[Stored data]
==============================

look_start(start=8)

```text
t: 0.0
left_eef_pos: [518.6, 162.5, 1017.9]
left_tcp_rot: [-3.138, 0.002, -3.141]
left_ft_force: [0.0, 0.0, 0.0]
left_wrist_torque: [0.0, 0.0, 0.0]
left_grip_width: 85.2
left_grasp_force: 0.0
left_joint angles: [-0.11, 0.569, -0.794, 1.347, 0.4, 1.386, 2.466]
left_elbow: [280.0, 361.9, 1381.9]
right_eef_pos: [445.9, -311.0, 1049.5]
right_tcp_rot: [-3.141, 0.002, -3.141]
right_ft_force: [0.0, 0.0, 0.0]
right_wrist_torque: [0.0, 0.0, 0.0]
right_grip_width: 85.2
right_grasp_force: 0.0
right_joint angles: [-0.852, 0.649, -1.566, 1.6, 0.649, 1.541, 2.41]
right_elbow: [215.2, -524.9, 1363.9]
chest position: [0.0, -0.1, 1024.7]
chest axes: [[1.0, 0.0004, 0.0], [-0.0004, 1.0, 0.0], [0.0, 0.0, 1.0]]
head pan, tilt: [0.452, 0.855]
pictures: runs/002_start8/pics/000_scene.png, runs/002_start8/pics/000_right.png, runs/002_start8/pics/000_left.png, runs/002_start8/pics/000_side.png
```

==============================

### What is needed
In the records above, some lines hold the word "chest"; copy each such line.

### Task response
chest position: [0.0, -0.1, 1024.7]
chest axes: [[1.0, 0.0004, 0.0], [-0.0004, 1.0, 0.0], [0.0, 0.0, 1.0]]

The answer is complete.